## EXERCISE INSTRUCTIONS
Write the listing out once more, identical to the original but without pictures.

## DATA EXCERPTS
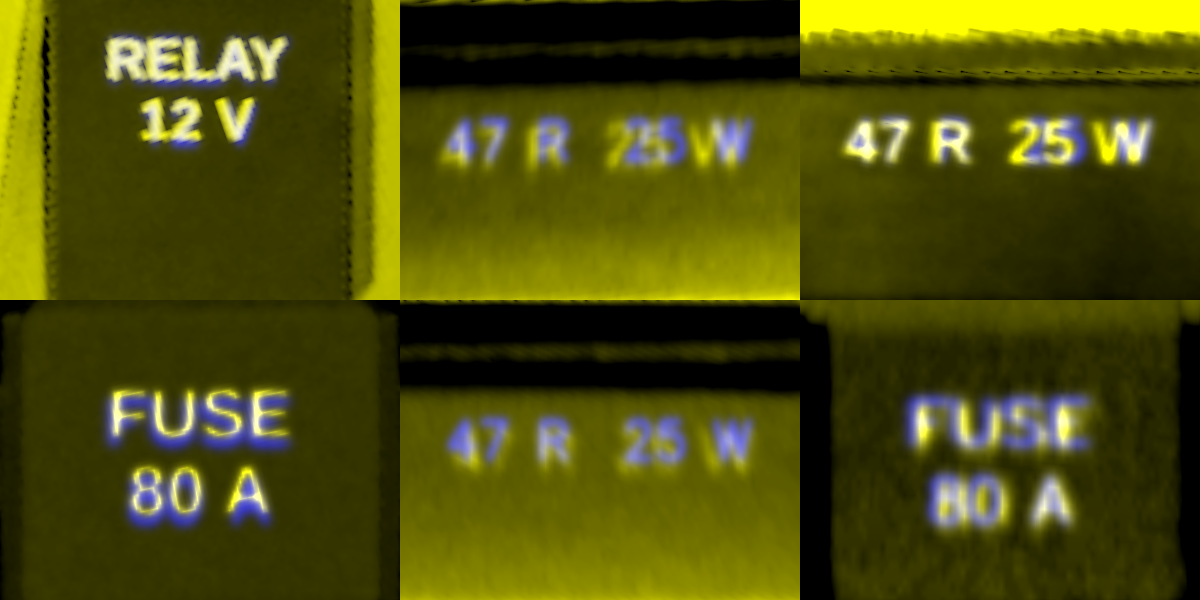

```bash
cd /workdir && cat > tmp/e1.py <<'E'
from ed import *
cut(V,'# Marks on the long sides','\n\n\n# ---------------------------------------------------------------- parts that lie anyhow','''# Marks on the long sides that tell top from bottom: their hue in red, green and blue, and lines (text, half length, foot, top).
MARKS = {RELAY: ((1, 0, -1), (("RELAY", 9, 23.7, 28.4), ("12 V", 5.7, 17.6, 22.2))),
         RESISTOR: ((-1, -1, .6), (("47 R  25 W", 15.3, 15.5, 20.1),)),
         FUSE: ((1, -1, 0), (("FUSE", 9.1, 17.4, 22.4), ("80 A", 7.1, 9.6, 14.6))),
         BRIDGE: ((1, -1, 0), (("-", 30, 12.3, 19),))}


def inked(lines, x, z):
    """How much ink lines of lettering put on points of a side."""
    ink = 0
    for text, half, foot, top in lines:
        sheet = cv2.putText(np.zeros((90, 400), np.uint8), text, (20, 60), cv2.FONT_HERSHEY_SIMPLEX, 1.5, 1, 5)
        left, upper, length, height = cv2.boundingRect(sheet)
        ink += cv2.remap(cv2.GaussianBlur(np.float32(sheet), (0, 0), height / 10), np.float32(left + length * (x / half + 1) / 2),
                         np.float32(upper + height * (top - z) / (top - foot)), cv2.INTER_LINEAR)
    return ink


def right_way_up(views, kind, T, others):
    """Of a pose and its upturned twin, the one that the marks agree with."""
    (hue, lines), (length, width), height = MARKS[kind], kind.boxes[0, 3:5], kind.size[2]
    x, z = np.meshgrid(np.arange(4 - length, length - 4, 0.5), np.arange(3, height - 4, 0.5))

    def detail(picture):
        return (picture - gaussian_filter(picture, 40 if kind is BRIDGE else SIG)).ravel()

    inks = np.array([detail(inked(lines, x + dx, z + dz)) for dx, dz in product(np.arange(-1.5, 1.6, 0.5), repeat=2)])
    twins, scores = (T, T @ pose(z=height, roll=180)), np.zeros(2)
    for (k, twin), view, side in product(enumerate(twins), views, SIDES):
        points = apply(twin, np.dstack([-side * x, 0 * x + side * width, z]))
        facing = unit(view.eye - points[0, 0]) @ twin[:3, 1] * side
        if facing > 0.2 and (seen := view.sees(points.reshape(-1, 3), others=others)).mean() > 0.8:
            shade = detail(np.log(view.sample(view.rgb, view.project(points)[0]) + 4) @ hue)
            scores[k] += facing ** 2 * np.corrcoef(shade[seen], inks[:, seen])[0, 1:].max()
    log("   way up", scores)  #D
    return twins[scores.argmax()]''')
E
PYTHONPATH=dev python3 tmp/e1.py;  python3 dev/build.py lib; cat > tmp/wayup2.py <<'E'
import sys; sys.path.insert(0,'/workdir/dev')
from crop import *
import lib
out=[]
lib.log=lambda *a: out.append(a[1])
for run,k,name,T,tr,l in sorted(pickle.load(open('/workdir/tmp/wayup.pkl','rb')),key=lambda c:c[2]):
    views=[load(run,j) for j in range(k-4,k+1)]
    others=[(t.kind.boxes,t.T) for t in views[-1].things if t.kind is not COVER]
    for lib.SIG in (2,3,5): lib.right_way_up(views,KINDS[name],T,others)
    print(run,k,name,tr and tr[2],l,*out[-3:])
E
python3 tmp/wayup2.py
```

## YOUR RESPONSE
```bash
cd /workdir && cat > tmp/e1.py <<'E'
from ed import *
cut(V,'# Marks on the long sides','\n\n\n# ---------------------------------------------------------------- parts that lie anyhow','''# Marks on the long sides that tell top from bottom: their hue in red, green and blue, and lines (text, half length, foot, top).
MARKS = {RELAY: ((1, 0, -1), (("RELAY", 9, 23.7, 28.4), ("12 V", 5.7, 17.6, 22.2))),
         RESISTOR: ((-1, -1, .6), (("47 R  25 W", 15.3, 15.5, 20.1),)),
         FUSE: ((1, -1, 0), (("FUSE", 9.1, 17.4, 22.4), ("80 A", 7.1, 9.6, 14.6))),
         BRIDGE: ((1, -1, 0), (("-", 30, 12.3, 19),))}


def inked(lines, x, z):
    """How much ink lines of lettering put on points of a side."""
    ink = 0
    for text, half, foot, top in lines:
        sheet = cv2.putText(np.zeros((90, 400), np.uint8), text, (20, 60), cv2.FONT_HERSHEY_SIMPLEX, 1.5, 1, 5)
        left, upper, length, height = cv2.boundingRect(sheet)
        ink += cv2.remap(cv2.GaussianBlur(np.float32(sheet), (0, 0), height / 10), np.float32(left + length * (x / half + 1) / 2),
                         np.float32(upper + height * (top - z) / (top - foot)), cv2.INTER_LINEAR)
    return ink


def right_way_up(views, kind, T, others):
    """Of a pose and its upturned twin, the one that the marks agree with."""
    (hue, lines), (length, width), height = MARKS[kind], kind.boxes[0, 3:5], kind.size[2]
    x, z = np.meshgrid(np.arange(4 - length, length - 4, 0.5), np.arange(3, height - 4, 0.5))

    def detail(picture):
        return (picture - gaussian_filter(picture, 40 if kind is BRIDGE else SIG)).ravel()

    inks = np.array([detail(inked(lines, x + dx, z + dz)) for dx, dz in product(np.arange(-1.5, 1.6, 0.5), repeat=2)])
    twins, scores = (T, T @ pose(z=height, roll=180)), np.zeros(2)
    for (k, twin), view, side in product(enumerate(twins), views, SIDES):
        points = apply(twin, np.dstack([-side * x, 0 * x + side * width, z]))
        facing = unit(view.eye - points[0, 0]) @ twin[:3, 1] * side
        if facing > 0.2 and (seen := view.sees(points.reshape(-1, 3), others=others)).mean() > 0.8:
            shade = detail(np.log(view.sample(view.rgb, view.project(points)[0]) + 4) @ hue)
            scores[k] += facing ** 2 * np.corrcoef(shade[seen], inks[:, seen])[0, 1:].max()
    log("   way up", scores)  #D
    return twins[scores.argmax()]''')
E
PYTHONPATH=dev python3 tmp/e1.py;  python3 dev/build.py lib; cat > tmp/wayup2.py <<'E'
import sys; sys.path.insert(0,'/workdir/dev')
from crop import *
import lib
out=[]
lib.log=lambda *a: out.append(a[1])
for run,k,name,T,tr,l in sorted(pickle.load(open('/workdir/tmp/wayup.pkl','rb')),key=lambda c:c[2]):
    views=[load(run,j) for j in range(k-4,k+1)]
    others=[(t.kind.boxes,t.T) for t in views[-1].things if t.kind is not COVER]
    for lib.SIG in (2,3,5): lib.right_way_up(views,KINDS[name],T,others)
    print(run,k,name,tr and tr[2],l,*out[-3:])
E
python3 tmp/wayup2.py
```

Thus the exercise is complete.